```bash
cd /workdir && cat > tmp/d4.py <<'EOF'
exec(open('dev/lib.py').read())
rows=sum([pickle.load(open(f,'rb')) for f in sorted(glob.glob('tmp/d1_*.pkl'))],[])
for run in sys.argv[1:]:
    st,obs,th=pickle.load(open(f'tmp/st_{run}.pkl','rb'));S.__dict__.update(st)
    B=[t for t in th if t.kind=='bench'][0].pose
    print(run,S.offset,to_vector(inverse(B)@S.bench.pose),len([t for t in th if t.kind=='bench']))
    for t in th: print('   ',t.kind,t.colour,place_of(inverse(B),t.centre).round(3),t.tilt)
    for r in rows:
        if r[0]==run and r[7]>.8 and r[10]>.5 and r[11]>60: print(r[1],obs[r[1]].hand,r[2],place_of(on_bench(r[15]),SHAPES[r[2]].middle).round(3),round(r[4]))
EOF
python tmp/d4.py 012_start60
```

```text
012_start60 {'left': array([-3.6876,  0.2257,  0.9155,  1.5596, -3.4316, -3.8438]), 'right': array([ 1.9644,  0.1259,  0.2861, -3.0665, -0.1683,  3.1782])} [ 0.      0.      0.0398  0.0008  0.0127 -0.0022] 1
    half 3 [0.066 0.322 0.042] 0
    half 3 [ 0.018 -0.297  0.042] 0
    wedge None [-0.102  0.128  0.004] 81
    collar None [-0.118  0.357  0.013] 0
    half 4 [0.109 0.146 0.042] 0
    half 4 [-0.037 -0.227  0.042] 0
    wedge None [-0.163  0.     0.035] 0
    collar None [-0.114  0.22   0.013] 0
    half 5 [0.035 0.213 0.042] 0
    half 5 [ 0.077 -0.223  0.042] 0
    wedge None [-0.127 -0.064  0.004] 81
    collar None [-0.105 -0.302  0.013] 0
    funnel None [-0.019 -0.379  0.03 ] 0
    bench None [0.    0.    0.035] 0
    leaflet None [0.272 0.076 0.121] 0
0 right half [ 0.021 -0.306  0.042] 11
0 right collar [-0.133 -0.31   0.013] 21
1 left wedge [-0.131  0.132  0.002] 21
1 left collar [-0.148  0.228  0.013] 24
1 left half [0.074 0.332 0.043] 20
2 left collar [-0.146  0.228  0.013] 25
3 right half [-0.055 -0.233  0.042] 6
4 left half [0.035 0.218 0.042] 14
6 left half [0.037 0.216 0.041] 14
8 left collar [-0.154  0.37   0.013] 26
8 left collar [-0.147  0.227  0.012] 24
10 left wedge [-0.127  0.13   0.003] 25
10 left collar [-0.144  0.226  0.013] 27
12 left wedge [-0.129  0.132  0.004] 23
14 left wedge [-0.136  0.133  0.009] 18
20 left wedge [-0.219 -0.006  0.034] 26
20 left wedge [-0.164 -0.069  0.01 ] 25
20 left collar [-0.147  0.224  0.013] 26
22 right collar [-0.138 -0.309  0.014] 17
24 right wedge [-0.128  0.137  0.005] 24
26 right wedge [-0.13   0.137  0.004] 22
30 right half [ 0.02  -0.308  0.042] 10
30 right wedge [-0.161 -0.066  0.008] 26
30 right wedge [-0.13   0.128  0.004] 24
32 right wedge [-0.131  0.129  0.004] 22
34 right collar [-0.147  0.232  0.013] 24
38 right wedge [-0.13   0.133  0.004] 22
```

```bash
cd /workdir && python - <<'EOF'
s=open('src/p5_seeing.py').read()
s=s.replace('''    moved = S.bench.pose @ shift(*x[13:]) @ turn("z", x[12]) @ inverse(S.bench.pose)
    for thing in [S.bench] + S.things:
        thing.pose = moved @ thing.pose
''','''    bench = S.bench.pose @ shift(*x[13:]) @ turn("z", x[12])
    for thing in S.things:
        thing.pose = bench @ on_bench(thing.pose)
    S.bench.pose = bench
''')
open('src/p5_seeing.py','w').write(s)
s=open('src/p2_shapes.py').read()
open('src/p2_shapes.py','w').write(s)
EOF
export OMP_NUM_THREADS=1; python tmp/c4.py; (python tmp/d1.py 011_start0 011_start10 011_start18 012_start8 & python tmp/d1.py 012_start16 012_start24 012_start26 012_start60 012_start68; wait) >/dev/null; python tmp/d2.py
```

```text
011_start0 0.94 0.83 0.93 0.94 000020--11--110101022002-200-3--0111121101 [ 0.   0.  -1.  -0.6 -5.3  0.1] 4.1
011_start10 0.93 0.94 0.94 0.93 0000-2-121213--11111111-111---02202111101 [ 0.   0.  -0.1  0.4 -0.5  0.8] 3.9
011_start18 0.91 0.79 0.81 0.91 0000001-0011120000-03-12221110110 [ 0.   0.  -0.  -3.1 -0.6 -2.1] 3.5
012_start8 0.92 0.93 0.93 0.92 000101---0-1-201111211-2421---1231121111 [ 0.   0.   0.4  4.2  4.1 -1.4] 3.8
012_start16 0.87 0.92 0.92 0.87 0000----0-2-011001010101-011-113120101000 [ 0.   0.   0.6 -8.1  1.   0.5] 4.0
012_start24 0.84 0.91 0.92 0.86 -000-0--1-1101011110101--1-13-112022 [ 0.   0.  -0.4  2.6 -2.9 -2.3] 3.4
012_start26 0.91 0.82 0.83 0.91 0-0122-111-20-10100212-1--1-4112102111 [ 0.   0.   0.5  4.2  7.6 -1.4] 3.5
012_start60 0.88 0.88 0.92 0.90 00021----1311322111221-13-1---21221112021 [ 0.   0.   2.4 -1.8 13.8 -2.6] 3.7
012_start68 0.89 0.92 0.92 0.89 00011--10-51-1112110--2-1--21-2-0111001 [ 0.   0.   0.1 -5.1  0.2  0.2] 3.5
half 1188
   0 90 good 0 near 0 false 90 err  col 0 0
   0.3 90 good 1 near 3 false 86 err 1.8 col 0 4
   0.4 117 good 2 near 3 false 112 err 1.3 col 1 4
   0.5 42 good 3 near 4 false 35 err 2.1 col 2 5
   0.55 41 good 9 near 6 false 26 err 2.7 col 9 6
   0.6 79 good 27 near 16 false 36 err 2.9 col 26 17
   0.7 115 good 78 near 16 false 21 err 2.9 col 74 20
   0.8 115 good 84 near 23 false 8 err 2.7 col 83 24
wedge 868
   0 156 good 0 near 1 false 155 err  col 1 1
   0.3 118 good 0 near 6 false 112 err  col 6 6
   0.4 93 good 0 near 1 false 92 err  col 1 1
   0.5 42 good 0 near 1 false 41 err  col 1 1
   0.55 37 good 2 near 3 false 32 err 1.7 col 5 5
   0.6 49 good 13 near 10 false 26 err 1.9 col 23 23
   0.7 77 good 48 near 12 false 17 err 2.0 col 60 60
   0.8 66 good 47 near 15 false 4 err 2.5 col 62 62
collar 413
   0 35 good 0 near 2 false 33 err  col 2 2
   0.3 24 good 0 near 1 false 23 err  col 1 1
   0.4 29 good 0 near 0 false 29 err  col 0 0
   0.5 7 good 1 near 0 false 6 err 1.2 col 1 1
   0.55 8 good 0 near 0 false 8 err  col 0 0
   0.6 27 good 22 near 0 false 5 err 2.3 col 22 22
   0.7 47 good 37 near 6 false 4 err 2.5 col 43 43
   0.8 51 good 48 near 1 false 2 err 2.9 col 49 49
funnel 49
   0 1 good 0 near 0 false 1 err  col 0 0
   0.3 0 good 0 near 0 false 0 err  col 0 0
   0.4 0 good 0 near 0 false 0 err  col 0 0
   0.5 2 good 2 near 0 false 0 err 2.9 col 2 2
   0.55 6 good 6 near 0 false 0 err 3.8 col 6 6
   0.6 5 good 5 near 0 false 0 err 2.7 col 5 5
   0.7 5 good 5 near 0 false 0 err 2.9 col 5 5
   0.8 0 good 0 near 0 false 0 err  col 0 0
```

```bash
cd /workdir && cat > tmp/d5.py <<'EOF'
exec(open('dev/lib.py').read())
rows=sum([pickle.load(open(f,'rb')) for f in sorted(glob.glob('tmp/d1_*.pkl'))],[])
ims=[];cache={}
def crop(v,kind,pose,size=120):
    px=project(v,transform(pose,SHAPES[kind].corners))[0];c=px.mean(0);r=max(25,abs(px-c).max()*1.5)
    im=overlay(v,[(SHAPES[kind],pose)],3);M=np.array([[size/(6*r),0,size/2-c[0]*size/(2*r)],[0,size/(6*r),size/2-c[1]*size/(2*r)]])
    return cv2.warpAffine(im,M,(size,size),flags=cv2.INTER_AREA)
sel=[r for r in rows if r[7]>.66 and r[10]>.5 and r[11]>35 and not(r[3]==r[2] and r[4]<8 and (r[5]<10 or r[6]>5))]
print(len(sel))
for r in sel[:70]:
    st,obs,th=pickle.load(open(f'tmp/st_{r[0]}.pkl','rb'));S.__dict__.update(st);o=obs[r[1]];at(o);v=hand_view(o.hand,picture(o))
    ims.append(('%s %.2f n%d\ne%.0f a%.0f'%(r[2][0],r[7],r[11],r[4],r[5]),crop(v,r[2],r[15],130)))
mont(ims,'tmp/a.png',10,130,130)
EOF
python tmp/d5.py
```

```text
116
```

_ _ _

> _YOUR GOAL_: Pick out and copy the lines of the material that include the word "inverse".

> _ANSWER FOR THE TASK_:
    print(run,S.offset,to_vector(inverse(B)@S.bench.pose),len([t for t in th if t.kind=='bench']))
    for t in th: print('   ',t.kind,t.colour,place_of(inverse(B),t.centre).round(3),t.tilt)
s=s.replace('''    moved = S.bench.pose @ shift(*x[13:]) @ turn("z", x[12]) @ inverse(S.bench.pose)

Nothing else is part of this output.